Your Honor, the report also reflects Mr. Thompson's background as well as indicating that he has always been - he was in slow classes throughout. And in review of several documents, as well as a report indicates that his IQ is a 59 in the verbal, a performance of 63, and a full scale of 57. Indicating that he borders on the borderline of retarded[7] based on those reports and based in regards to his school records.

Id. at 127.[8] The trial court found that Thompson qualified as an HFO and PRR. At the prosecutor's request, the court imposed the maximum sentence of twenty years of imprisonment as an HFO, with fifteen of those years to be served as a minimum mandatory as a PRR. Id. at 129-30. After imposing sentence, the court asked Thompson:

THE COURT: . . . Do you want to file an appeal?
THE COURT: Can you afford to hire your own lawyer for the appeal?
THE DEFENDANT: (Shakes head negatively.)
THE COURT: Do you want me to appoint the public defender?
THE DEFENDANT: (Nods head affirmatively.)

Id. at 34.

         Thompson filed a notice of appeal to the First District Court of Appeal (First DCA). Id. at 85-86. With the benefit of counsel, Thompson then filed a motion to correct sentencing error in the trial court pursuant to Florida Rule of Criminal Procedure 3.800(b)(2) (Resp. Ex. 4), which was summarily denied by order dated March 10, 2009.
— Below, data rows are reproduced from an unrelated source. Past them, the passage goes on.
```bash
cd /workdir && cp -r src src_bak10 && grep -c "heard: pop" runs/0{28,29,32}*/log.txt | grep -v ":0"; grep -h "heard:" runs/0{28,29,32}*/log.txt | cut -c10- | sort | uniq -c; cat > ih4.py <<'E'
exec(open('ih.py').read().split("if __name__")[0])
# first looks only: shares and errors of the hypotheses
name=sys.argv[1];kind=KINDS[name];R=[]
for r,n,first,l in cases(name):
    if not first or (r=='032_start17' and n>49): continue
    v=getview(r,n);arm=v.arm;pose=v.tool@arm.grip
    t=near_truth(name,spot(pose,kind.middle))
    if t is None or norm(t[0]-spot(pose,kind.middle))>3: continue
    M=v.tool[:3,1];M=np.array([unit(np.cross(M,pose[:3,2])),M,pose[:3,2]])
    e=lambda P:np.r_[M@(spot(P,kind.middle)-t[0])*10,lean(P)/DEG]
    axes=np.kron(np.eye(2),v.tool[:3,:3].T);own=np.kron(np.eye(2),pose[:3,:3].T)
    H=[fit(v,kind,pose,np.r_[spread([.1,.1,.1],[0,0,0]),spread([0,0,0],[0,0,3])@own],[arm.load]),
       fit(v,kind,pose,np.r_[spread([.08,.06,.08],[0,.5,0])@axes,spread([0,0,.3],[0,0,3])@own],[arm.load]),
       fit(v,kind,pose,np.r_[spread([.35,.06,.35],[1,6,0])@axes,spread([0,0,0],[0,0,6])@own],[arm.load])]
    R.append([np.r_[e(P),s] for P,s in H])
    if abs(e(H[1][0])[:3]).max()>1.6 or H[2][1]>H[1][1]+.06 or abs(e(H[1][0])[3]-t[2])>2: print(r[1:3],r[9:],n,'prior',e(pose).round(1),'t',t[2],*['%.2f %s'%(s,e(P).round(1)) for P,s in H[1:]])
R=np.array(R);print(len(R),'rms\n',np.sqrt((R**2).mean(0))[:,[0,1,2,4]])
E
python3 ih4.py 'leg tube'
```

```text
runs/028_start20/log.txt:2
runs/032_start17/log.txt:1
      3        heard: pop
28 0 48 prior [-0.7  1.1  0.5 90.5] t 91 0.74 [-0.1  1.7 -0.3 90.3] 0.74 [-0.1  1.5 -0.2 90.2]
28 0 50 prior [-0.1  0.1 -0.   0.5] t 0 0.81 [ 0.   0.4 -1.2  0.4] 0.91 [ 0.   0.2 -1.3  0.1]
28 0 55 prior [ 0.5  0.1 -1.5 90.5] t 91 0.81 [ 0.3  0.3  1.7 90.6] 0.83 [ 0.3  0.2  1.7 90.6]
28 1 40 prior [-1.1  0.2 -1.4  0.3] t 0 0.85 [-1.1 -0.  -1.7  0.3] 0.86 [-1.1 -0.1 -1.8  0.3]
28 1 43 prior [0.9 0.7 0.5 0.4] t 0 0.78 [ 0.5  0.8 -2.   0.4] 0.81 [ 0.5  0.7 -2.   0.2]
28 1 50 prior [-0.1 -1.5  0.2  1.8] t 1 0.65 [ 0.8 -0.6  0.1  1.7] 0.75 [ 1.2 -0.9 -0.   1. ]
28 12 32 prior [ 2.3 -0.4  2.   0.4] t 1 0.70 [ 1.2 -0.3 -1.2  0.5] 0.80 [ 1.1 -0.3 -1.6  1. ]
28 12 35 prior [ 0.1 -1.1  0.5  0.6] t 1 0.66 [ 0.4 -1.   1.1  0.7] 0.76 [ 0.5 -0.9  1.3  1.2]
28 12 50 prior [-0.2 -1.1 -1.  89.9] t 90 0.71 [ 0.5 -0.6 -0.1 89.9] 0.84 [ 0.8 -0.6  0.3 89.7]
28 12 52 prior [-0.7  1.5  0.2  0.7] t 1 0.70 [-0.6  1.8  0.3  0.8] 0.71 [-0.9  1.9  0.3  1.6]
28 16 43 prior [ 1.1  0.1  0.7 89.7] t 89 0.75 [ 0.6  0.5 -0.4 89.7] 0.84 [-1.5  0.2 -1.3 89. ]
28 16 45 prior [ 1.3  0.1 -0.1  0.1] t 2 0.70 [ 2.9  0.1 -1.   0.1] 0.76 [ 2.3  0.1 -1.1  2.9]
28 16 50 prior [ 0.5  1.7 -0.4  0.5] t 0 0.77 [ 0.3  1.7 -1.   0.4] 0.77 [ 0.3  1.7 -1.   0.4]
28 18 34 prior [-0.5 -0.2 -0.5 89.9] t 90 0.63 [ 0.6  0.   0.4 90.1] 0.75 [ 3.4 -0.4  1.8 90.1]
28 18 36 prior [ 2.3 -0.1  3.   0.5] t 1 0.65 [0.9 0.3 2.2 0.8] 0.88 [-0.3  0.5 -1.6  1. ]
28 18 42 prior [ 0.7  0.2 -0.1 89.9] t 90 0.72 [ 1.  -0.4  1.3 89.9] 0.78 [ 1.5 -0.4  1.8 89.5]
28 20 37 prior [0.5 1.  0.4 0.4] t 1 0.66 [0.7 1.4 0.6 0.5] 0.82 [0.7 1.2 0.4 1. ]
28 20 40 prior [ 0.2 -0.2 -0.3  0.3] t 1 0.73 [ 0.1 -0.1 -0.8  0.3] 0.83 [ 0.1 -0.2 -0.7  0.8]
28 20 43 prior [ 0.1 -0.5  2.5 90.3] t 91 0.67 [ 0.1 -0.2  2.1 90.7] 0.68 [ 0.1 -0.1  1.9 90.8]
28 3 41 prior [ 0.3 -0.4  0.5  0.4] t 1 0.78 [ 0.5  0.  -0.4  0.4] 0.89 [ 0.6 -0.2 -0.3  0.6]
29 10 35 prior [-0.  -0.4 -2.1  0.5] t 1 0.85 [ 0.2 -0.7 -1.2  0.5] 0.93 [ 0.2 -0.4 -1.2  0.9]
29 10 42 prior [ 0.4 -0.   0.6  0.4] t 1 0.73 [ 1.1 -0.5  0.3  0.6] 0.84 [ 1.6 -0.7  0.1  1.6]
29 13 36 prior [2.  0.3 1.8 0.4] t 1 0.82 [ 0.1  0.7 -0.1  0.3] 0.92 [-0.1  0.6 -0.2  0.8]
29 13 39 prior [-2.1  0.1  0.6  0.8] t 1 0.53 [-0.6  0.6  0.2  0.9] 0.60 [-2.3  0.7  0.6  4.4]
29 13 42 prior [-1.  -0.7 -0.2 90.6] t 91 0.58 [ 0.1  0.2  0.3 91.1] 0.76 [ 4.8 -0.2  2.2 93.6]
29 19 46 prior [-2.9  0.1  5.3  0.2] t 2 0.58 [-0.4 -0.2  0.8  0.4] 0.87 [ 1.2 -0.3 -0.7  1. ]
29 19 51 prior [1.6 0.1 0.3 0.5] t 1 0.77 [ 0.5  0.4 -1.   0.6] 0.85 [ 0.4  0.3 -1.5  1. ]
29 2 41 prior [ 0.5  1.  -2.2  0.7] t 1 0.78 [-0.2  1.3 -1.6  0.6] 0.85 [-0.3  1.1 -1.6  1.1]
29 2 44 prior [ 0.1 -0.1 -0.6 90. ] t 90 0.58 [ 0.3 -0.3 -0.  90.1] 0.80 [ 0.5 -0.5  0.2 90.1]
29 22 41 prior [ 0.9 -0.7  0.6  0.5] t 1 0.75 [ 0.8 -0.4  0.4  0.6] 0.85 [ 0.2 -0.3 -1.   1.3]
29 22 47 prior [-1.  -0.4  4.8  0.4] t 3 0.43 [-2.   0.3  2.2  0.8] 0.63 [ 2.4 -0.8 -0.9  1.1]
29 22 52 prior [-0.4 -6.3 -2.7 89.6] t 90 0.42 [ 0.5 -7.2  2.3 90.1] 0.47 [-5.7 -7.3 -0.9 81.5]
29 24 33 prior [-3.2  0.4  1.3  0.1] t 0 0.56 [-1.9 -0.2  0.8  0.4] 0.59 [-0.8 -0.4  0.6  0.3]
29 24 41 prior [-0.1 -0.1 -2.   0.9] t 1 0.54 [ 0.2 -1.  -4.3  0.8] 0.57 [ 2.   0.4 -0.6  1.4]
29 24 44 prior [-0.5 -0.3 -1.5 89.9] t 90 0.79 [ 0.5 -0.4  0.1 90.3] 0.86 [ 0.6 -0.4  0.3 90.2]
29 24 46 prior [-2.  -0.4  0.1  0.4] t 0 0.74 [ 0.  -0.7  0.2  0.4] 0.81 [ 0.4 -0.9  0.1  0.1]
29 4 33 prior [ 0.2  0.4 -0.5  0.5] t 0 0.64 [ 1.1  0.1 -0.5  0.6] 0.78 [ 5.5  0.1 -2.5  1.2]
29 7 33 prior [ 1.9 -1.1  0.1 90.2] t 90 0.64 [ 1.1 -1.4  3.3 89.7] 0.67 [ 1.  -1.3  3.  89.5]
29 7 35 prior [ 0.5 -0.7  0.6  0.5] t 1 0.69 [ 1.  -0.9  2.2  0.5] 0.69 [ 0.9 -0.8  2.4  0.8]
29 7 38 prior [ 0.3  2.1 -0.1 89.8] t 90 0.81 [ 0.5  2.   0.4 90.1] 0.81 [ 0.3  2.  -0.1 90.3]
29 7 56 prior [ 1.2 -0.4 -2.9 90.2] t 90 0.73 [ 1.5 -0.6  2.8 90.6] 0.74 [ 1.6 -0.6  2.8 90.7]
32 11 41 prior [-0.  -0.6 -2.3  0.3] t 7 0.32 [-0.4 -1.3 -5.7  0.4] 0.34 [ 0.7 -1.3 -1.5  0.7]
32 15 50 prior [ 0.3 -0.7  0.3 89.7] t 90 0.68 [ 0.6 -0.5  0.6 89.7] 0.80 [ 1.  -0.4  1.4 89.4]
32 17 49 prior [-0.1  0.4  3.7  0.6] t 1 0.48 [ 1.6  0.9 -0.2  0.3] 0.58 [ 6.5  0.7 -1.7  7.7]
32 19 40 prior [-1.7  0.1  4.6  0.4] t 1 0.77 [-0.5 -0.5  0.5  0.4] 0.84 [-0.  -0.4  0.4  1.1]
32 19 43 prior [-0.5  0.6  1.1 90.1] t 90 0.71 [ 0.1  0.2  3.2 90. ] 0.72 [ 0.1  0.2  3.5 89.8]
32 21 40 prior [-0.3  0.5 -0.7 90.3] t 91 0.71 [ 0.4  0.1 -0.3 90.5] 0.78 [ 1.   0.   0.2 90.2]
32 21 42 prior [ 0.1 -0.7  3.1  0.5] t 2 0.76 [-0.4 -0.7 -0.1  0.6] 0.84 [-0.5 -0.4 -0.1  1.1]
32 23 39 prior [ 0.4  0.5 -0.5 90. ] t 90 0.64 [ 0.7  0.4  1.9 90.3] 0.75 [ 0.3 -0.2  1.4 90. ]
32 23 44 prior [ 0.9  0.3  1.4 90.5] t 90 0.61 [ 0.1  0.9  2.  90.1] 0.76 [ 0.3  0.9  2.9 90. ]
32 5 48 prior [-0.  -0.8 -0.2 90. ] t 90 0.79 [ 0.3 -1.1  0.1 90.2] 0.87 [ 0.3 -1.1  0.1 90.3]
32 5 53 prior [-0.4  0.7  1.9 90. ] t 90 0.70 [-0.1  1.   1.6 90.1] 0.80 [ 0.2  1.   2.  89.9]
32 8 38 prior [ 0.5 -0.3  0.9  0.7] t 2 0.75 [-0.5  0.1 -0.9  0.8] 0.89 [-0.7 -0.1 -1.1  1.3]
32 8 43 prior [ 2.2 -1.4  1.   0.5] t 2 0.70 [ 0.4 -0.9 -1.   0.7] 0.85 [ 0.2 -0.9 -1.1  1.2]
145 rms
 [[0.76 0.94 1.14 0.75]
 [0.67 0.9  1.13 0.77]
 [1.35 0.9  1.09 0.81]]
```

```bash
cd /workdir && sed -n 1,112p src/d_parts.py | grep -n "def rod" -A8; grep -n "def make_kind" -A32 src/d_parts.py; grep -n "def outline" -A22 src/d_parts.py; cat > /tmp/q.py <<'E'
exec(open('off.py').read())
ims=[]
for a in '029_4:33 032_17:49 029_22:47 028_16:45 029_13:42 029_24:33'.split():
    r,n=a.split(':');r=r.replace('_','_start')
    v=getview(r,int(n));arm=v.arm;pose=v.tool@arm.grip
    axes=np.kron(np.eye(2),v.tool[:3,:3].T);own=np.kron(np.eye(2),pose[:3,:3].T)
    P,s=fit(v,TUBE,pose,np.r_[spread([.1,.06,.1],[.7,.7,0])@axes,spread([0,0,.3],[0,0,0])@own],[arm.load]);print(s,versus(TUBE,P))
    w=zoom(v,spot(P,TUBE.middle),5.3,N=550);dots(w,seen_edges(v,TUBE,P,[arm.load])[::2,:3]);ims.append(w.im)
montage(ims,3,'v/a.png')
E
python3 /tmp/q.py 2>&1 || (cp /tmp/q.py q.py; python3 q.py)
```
         Resp. Ex. 5. Through counsel, Thompson filed an initial brief in the appellate court, challenging only the constitutionality of the habitual felony offender statute (Resp. Ex. 6), and the state filed an answer brief. Resp. Ex. 7. Issuing a written opinion, the First DCA affirmed Thompson's judgment of conviction and sentence on December 15, 2009. Resp. Ex. 8; Thompson v. State, 23 So.3d 235 (Fla. 1st DCA 2009). Thompson did not file a notice to invoke the discretionary jurisdiction of the Florida Supreme Court. Resp. Ex. 9.

         On January 29, 2010, Thompson filed a pro se motion for reduction or modification of sentence in the state circuit court pursuant to Florida Rule of Criminal Procedure 3.800(c). Resp. Ex. 9. Without an evidentiary hearing, the court summarily denied Thompson's Rule 3.800(c) motion on April 12, 2010. Id.

         On November 12, 2010, Thompson filed a pro se motion to vacate pursuant to Florida Rule of Criminal Procedure 3.850. Resp. Ex. 10. On April 4, 2012, Thompson filed a pro se “Motion for Permission to Leave to Supplement Defendant's Original Motion for Post Conviction Relief, ” which the court denied. Resp. Ex. 11. The state circuit court then summarily denied Thompson's Rule 3.850 motion to vacate without evidentiary hearing by order dated September 9, 2013. Resp. Ex. 13. Thompson filed a notice of appeal to the Florida First DCA (Resp. Ex. 14) and a pro se initial brief in the appellate court (Resp. Ex. 15). The First DCA per curiam affirmed the circuit court's summary denial of post conviction relief without opinion. Resp. Ex. 16. Thompson v. State, 136 So.3d 1219 (Fla. 1st DCA 2014) (table).

         III. Evidentiary Hearing

         In a habeas corpus proceeding, the burden is on the petitioner to establish the need for a federal evidentiary hearing. See Chavez v. Sec'y, Fla. Dep't of Corr., 647 F.3d 1057, 1060 (11th Cir. 2011). “In deciding whether to grant an evidentiary hearing, a federal court must consider whether such a hearing could enable an applicant to prove the petition's factual allegations, which, if true, would entitle the applicant to federal habeas relief.” Schriro v. Landrigan, 550 U.S. 465, 474 (2007) (citation omitted); Jonesv. Sec'y, Fla. Dep't of Corr., 834 F.3d 1299, 1318-19 (11th Cir. 2016). “It follows that if the record refutes the applicant's factual allegations or otherwise precludes habeas relief, a district court is not required to hold an evidentiary hearing.” Schriro, 550 U.S. at 474. The pertinent facts of this case are fully developed in the record ...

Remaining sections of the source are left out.